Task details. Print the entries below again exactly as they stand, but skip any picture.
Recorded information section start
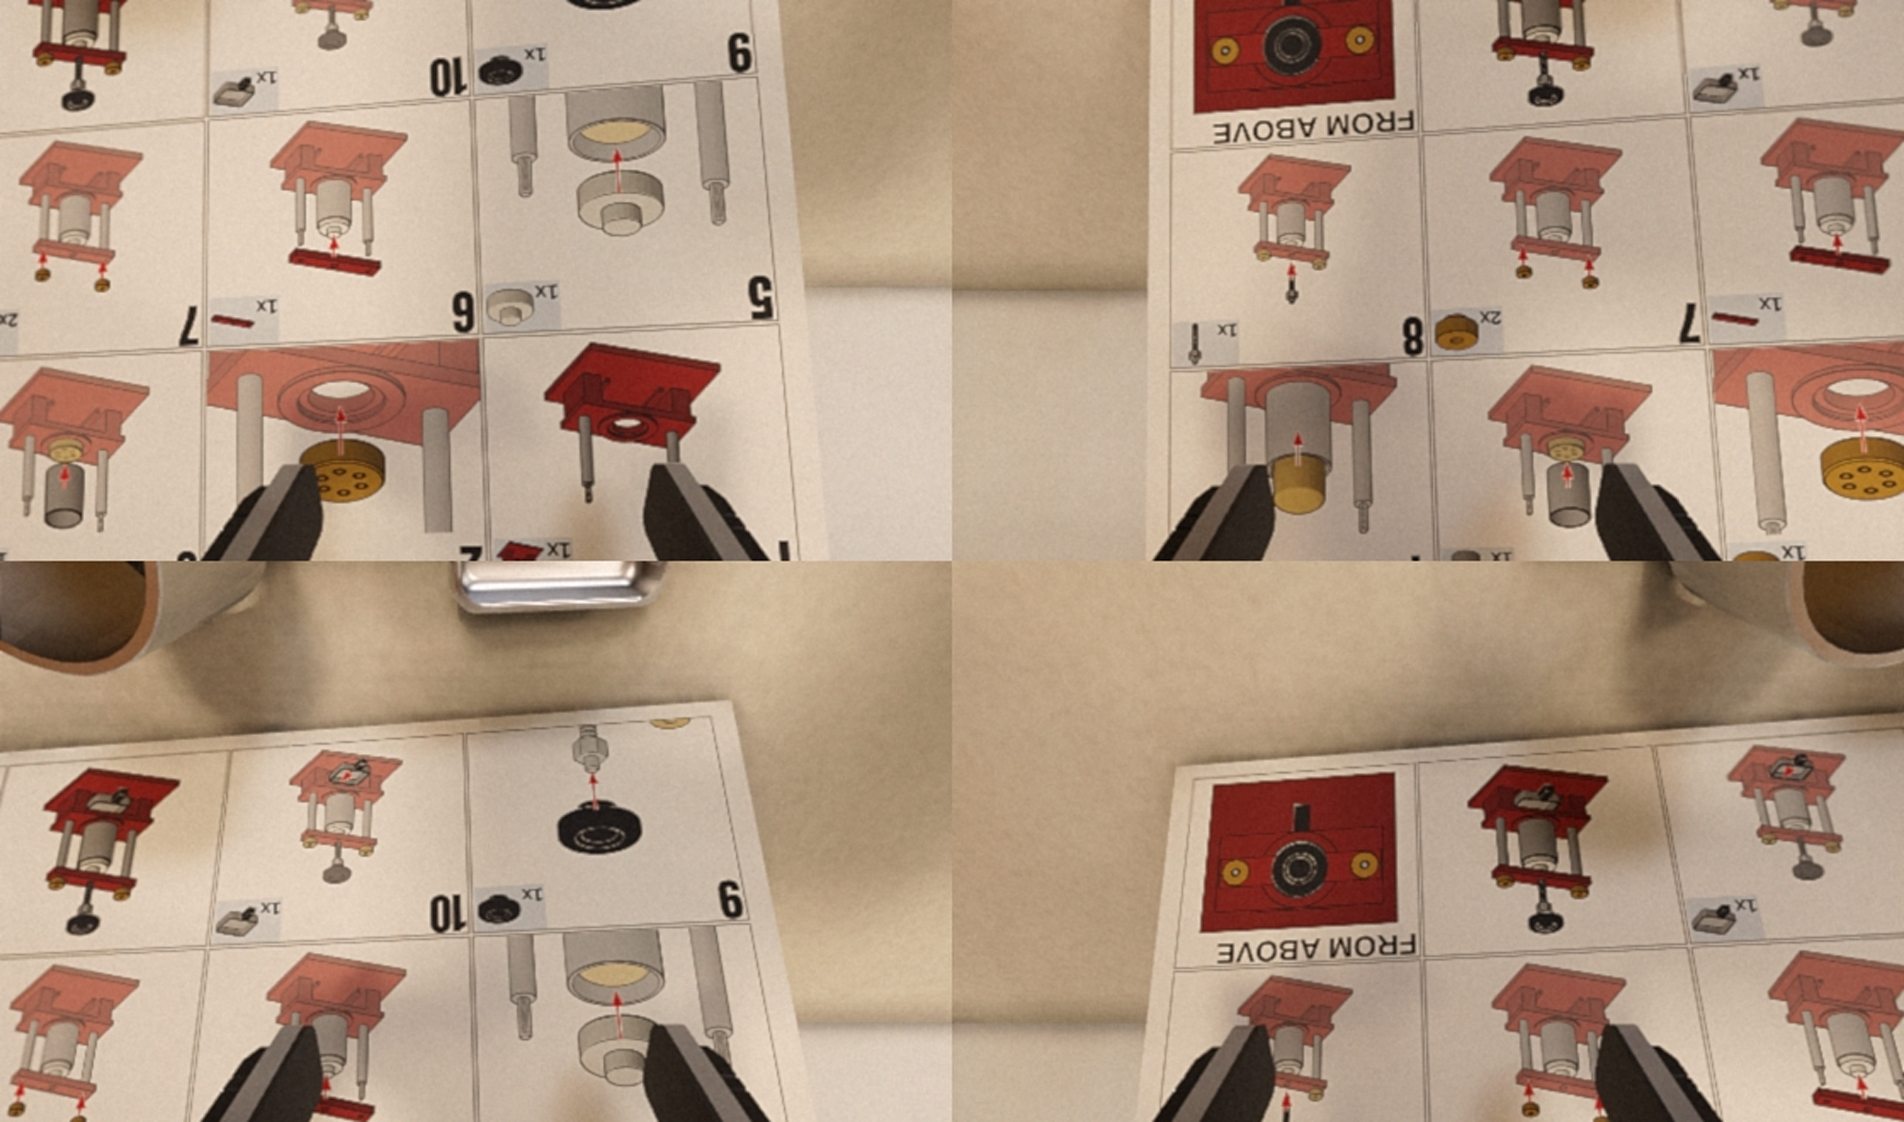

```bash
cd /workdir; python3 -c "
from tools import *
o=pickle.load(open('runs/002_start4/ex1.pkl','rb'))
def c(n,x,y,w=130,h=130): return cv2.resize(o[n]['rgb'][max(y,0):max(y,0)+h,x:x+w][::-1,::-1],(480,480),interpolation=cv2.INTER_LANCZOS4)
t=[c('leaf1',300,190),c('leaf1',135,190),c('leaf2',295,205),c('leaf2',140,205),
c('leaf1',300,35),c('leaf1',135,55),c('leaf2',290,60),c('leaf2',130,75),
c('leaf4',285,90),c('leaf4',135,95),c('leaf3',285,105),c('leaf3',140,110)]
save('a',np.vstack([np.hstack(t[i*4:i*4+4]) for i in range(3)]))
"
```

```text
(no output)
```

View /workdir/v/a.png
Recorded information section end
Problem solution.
```bash
cd /workdir; python3 -c "
from tools import *
o=pickle.load(open('runs/002_start4/ex1.pkl','rb'))
def c(n,x,y,w=130,h=130): return cv2.resize(o[n]['rgb'][max(y,0):max(y,0)+h,x:x+w][::-1,::-1],(480,480),interpolation=cv2.INTER_LANCZOS4)
t=[c('leaf1',300,190),c('leaf1',135,190),c('leaf2',295,205),c('leaf2',140,205),
c('leaf1',300,35),c('leaf1',135,55),c('leaf2',290,60),c('leaf2',130,75),
c('leaf4',285,90),c('leaf4',135,95),c('leaf3',285,105),c('leaf3',140,110)]
save('a',np.vstack([np.hstack(t[i*4:i*4+4]) for i in range(3)]))
"
```

```text
(no output)
```

View /workdir/v/a.png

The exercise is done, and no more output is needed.